The IBs are just too heavily levered - e.g. GS and MS levered at 8x and 12x common equity respectively. At such high leverage levels, if their level 1, 2, or 3 assets (RE, CDOs, CLOs, and other derivatives) drop in value in any given quarter they'll be forced to write down the value of these assets and this would drain SHs equity deeming these entities practically insolvent. If MS or GS have material exposure to any real estate - commercial or residential or their derivatives - they'll have to further write down asset values pushing them more and more towards insolvency and potential ratings downgrades. This is the worst case scenario facing any pure play IB and this is essentially what happened to Bear and in a sense what is happening to LEH.
The commercial banks don't face this problem because (1) they can account for these assets at cost w/o marking to market as is the case with IBs and (2) they receive a steady flow of cash from consumer and corporate deposits worldwide so they have a cushion of cash before hitting the equity paper. Plus, as a commercial bank they have access to the Fed as lender of last resort so their cost of funding (and risk) is lower due to diversification of equity sources. On the other hand, the IBs must constantly issue short term debt to refinance maturing short and long term notes, and when these funding sources dry up they basically can't refinance maturing paper and a chapter 11 is inevitable.
So stable depositor bases are pure cash in SH equity and provide a much needed cushion to absorb losses. The only risks commercial banks face is in ensuring that their net interest margins remain positive (short term rates must be lower than longer rates for banks to clear a profit on consumer loans) and that their provisions for losses and bad loan reserves are properly managed which is in turn dependent on their loan underwriting standards - stringent credit checks, credit history, collateral standards, equity cushions, and other good faith lending practices.
And ....I'm not saying that GS and MS will fail, they just have a much higher risk profile compared to the banks. Glass Steagal will be well in effect as we see more IB - CB mergers ahead. It's about perceived risk and liquidity - not brand name, or how prestigious you are. LEH, BS, ML were all solid brands, but suffered due to excessive leverage, counterparty and liquidity risk, and a basic halt in the short-term credit markets that they all live by. Same thing with the auction rate securities... but that's a whole different story. MS and GS will survive but would have to reconsider their overall business model and diversify their funding sources. One of these firms may actually buy out a commercial bank within the next 5 - 10 years if not sooner.

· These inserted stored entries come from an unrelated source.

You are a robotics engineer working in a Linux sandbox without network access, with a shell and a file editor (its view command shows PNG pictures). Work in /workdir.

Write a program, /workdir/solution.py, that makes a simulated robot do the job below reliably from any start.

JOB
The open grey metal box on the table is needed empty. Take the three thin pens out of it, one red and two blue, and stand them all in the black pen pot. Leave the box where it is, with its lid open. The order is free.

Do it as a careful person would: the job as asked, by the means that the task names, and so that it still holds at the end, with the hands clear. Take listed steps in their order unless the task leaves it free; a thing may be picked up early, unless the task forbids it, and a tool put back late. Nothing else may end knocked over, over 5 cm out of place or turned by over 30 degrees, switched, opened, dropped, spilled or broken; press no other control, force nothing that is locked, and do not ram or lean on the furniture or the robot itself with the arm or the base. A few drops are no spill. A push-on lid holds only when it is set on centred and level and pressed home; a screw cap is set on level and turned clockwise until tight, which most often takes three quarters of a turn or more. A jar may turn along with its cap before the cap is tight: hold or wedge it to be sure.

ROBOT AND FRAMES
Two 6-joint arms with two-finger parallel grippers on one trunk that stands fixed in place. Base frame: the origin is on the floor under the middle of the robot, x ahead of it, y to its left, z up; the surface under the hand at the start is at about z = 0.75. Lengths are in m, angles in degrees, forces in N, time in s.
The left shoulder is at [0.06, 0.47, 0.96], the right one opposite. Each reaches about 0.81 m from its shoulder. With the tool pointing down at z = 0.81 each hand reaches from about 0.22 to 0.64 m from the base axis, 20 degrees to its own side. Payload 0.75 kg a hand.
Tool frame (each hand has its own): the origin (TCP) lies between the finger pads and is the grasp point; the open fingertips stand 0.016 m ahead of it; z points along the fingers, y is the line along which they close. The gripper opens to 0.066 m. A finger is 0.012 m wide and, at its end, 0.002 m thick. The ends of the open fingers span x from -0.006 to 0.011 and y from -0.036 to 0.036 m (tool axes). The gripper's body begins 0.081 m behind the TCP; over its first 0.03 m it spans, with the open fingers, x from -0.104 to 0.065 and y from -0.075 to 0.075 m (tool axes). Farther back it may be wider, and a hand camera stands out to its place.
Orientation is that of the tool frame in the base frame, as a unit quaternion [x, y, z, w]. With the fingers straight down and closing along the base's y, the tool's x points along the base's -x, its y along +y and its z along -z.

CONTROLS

Thanks for the explanation thadonmega; interesting to see how those with a strong commercial bank (BofA, JPM, Citi) are fairing the best so far compared to the I-bank only models of LEH, ML, and BSC
I'm shocked to see this happen and somewhat saddened. I did my analyst program years ago and wouldn't have imagined this would have ever occurred. LEH was evident but ML not. ML has a great group of talented folks who don't belong with the BofA crowd (different cultures), but all to their best.
Et debitis aut earum vel aut dignissimos omnis. Nesciunt tenetur quibusdam pariatur.
Ipsam et consectetur qui sint ut a praesentium. Suscipit ex voluptates tenetur sint perspiciatis a. Nesciunt numquam rerum iusto suscipit et non consectetur. Suscipit aliquam eum eveniet laudantium.
See All Comments - 100% Free
WSO depends on everyone being able to pitch in when they know something. Unlock with your email and get bonus: 6 financial modeling lessons free ($199 value)
---------------------------------------------------------------------
"The future belongs to those who prepare for it today" - Malcolm X
Want to Vote on this Content?! No WSO Credits?
Sorry, you need to login or sign up in order to vote. As a new user, you get over 200 WSO Credits free,
so you can reward or punish any content you deem worthy right away. See you on the other side!
Interesting...
this guy on CNBC says all the IB should start looking for merger partners, even Goldman, MS, JPM...as they can't survive on their own
this is fucking insane! what a bad year to graduate..and just overall...seems like IBanking is fucked for a decade
WOW......talk about a FLOOD of people in the job market. All the Lehman Brothers people who are now unemployed and the thousands of Merrill Lynch employees that are going to get fired.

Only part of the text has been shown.